I have been trying to do BRRRR but I have come stuck at the refi stage.

In my limited experience portfolio lenders don't like properties worth under $50k and some of them even don't like properties worth under $100k. Perhaps you will have more luck than me, but I would suggest that if you want to do BRRRR the properties over $100k would be better than the cheaper end.

Allow Cash Partners to Buy Into your properties.

ARV: $50,000 (or less
Cash in :  $37,500 (from Previous Refi's)
Splits:      $40,000 (5 each at $10k each)
75%:       $37,500 (refi...if you could get it, but you can't, so...)
NCF:       $     500/month (with NO Debt)
Cash:    - $37,500 (cash you put in)
NCF:       $     300/m (with Refi...again, if you could get it, but you can't, so...)
Cash: + $even  (Refi returns all cash in)
NCF:     $    100/m (with 4 new Cash Partners...and NO Loan, and...)
Cash: + $  2,500  (Overage paid to you from the Cash Partner BuyIns)

....that's over 1 full year of Cash Flow recovered (paid ahead) from sharing with Cash Partners, that can be used for immediate future properties.

Actually, I have found this method works better than the BRRRR method.

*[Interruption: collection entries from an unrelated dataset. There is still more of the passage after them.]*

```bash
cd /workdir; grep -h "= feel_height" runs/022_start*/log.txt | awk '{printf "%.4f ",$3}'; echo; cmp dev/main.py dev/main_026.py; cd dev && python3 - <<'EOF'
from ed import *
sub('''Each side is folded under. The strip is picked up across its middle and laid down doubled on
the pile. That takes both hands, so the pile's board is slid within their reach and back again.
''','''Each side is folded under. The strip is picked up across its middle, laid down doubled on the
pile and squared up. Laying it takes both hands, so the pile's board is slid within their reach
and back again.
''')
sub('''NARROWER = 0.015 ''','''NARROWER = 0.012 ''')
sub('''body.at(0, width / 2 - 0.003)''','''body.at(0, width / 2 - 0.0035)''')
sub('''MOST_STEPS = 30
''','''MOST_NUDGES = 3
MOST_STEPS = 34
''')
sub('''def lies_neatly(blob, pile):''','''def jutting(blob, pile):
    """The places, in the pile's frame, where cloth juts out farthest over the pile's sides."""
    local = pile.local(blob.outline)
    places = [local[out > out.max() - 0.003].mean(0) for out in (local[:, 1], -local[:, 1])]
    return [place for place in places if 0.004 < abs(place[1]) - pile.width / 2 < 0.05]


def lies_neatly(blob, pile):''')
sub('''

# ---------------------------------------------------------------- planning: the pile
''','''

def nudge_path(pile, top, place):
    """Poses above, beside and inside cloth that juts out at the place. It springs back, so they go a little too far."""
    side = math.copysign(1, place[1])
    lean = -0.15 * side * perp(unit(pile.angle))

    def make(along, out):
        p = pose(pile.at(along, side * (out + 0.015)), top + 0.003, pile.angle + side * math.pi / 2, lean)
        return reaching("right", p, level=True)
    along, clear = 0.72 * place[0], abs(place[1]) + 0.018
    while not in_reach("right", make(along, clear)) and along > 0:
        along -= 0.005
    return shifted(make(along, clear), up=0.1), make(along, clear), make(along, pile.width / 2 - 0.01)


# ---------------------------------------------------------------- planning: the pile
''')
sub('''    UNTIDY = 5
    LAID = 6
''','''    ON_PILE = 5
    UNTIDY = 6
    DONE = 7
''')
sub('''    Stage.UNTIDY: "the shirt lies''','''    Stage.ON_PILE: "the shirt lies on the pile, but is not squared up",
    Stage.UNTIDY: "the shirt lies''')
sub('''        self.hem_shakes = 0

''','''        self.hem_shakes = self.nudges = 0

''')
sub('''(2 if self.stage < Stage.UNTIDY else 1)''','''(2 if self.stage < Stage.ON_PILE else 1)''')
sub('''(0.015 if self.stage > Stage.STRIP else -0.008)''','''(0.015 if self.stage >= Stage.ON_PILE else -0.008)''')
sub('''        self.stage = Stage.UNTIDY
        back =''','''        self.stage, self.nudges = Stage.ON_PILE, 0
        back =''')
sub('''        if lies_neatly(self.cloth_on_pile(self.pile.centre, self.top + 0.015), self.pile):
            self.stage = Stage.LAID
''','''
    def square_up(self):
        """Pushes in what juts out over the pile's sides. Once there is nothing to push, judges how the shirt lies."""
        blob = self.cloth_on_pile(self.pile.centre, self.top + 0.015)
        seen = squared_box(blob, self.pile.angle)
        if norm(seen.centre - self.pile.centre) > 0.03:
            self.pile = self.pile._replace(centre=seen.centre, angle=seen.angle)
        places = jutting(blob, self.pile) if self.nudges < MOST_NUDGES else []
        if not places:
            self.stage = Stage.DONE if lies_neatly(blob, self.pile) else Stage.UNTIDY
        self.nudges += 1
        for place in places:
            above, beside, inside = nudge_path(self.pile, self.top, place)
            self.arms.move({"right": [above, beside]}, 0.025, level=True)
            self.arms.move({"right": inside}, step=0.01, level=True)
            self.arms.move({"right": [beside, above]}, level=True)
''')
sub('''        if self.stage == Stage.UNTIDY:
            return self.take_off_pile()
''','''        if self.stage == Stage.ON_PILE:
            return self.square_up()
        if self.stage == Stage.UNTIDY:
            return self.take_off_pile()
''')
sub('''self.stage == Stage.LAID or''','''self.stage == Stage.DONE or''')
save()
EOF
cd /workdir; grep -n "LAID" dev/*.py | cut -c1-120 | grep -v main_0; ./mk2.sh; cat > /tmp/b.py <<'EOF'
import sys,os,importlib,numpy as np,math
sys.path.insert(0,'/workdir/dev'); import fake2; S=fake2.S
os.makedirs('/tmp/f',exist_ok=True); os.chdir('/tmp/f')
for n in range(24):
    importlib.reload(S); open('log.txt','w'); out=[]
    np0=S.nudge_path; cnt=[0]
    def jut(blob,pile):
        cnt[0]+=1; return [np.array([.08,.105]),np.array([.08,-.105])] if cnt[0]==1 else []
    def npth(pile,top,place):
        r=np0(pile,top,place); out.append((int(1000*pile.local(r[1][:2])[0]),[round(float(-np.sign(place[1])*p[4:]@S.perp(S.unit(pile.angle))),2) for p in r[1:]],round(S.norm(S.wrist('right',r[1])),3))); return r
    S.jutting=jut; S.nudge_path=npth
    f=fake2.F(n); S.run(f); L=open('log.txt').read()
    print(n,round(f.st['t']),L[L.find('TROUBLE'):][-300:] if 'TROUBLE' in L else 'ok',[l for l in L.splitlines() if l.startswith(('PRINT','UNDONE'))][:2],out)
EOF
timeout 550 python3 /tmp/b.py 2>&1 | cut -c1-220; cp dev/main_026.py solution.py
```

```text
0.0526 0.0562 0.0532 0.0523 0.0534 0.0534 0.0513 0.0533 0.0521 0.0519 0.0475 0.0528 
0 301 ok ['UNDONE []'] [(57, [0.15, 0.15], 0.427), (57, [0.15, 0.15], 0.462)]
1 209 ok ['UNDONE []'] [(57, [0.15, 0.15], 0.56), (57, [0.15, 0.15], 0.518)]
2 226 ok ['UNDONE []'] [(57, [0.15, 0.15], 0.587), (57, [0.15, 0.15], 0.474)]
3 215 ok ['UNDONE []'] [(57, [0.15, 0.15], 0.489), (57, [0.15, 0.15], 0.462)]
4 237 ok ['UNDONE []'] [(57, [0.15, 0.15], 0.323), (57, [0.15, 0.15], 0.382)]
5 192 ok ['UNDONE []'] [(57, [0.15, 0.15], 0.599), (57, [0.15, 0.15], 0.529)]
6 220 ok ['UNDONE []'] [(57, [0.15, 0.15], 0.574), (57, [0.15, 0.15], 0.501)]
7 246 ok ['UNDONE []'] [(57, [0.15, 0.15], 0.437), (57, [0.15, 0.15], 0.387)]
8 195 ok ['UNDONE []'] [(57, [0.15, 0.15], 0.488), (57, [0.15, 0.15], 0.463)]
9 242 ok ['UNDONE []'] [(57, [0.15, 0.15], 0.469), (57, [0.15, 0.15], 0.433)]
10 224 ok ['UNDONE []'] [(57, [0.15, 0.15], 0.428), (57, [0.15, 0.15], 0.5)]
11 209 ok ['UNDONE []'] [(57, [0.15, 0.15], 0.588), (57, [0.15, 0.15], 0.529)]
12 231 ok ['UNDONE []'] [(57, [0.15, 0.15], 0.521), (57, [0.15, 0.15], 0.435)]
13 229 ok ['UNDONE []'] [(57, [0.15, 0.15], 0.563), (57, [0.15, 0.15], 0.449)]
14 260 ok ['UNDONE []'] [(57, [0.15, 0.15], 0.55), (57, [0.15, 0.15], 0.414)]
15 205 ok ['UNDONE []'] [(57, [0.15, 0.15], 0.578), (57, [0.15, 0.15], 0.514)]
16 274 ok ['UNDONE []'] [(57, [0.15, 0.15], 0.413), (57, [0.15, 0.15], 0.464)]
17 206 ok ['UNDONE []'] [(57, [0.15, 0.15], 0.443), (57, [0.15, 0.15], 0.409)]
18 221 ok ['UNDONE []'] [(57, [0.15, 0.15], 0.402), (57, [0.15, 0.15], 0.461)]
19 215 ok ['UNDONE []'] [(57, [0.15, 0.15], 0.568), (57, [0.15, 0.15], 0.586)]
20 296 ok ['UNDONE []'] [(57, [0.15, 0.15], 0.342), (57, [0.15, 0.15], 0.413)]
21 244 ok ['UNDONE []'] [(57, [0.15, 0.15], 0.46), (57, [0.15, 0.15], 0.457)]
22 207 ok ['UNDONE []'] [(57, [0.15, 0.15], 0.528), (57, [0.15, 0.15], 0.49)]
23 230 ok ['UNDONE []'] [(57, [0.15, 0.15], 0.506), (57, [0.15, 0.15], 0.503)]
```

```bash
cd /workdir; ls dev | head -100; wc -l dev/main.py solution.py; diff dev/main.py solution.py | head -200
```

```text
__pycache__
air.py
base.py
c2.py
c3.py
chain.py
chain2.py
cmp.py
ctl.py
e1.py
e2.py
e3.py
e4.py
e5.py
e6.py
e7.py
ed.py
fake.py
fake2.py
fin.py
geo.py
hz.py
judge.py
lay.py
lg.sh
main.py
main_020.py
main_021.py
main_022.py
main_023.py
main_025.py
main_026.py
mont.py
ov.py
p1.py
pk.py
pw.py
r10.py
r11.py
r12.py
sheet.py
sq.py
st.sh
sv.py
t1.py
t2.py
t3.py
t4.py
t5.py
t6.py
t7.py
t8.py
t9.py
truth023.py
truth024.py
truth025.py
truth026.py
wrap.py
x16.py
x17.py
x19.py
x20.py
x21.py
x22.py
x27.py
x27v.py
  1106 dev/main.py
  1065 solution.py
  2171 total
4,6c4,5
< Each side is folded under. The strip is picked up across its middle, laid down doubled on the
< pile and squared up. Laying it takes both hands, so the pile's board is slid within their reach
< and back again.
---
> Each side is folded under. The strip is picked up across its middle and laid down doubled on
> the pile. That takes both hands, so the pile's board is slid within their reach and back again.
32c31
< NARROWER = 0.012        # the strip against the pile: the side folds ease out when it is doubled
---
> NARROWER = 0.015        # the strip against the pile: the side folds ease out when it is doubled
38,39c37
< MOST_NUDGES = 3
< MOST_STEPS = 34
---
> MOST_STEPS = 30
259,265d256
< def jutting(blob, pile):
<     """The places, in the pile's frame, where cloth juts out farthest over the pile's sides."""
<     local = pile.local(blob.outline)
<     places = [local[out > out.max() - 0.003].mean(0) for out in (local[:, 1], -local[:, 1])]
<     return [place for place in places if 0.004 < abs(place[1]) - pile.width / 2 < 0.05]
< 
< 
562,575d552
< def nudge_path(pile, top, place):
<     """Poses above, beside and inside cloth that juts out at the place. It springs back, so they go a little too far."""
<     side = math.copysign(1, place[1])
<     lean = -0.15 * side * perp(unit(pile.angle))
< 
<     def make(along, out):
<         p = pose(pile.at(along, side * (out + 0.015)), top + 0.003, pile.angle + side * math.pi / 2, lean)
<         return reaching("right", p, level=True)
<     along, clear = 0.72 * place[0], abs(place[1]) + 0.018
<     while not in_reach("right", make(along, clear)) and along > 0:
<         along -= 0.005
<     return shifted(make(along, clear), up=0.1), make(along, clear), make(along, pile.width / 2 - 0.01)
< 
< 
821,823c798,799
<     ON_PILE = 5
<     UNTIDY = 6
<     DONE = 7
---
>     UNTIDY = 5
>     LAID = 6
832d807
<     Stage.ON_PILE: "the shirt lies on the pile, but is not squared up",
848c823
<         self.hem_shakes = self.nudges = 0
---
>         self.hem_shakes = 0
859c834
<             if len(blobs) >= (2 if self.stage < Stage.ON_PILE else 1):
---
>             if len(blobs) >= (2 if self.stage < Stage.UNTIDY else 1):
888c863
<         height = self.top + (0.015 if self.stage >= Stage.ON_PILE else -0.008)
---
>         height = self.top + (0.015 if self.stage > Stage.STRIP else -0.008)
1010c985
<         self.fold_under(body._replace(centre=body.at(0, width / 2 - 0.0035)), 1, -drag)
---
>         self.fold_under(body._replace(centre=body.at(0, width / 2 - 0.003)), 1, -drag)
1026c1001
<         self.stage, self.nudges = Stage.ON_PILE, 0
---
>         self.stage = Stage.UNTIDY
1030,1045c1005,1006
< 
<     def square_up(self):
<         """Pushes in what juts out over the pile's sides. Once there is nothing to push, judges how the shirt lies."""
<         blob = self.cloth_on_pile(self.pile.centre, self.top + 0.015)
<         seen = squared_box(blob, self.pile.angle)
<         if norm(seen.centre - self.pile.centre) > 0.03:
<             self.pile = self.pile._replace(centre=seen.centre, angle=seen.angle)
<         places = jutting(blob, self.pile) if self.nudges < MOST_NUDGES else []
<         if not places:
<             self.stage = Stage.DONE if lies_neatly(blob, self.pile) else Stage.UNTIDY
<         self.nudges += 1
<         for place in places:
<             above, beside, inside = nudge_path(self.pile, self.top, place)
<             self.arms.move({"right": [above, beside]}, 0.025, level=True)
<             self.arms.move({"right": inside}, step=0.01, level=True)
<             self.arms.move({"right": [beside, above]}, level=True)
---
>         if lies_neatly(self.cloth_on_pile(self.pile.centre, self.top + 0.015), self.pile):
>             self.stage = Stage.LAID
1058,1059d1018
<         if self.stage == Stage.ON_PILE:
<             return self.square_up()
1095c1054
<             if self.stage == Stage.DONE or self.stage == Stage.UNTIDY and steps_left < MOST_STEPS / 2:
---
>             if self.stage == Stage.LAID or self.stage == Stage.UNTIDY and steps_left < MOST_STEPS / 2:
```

There are many, many potential CashIn Buyers, there is no REFI process (approvals, applications, appraisals, etc...) and no seasoning period. Also, notice I went to 80% of the ARV, which isn't going to happen going the BRRRR method.

@Joe Villeneuve

I'm not quite following the steps that you laid out for using cash partners.  Could you explain with a few more details?

Thanks.

Originally posted by @Nicholas Duncan :

@Joe Villeneuve

I'm not quite following the steps that you laid out for using cash partners.  Could you explain with a few more details?

Thanks.

 Instead of refinancing, dding an expense of a loan each month, and subtracting fees, etc..., and then having to get approvals for loans, you just allow cash investors to become partners.

Dude, i do not know if this is also the case in your state but, here in the Philippines, banks are looking for a clear titled COLLATERAL on the application of refinancing. Then how could i implement the BRRRR Strategy if for every refinancing i'll do, banks will require a collateral? Please help me. Thanks a lot!

That's what we do and we're at about 350 right now. 

Hi All,

I am trying to BRRRR and I am getting stuck on the refi part. I used LendingHome, a hard money lender, to do the rehab. They make you initial close in an LLC. For the post rehab/rented out/taking cash out part, lenders want to close in my personal name. Not really a problem, but I am running into seasoning issues. Wells Fargo will apparently do HELOC's for investors, but will only use the post-rehab/new value after 12 months. TD Bank will perhaps do it, but I don't think they service Chicago. Huntington Bank is having a hard time going from LLC to personal (which they require) for less than 6 months seasoning.

Anybody have an out here? What am I missing?

I would be happy with either a cash-out refi or a HELOC.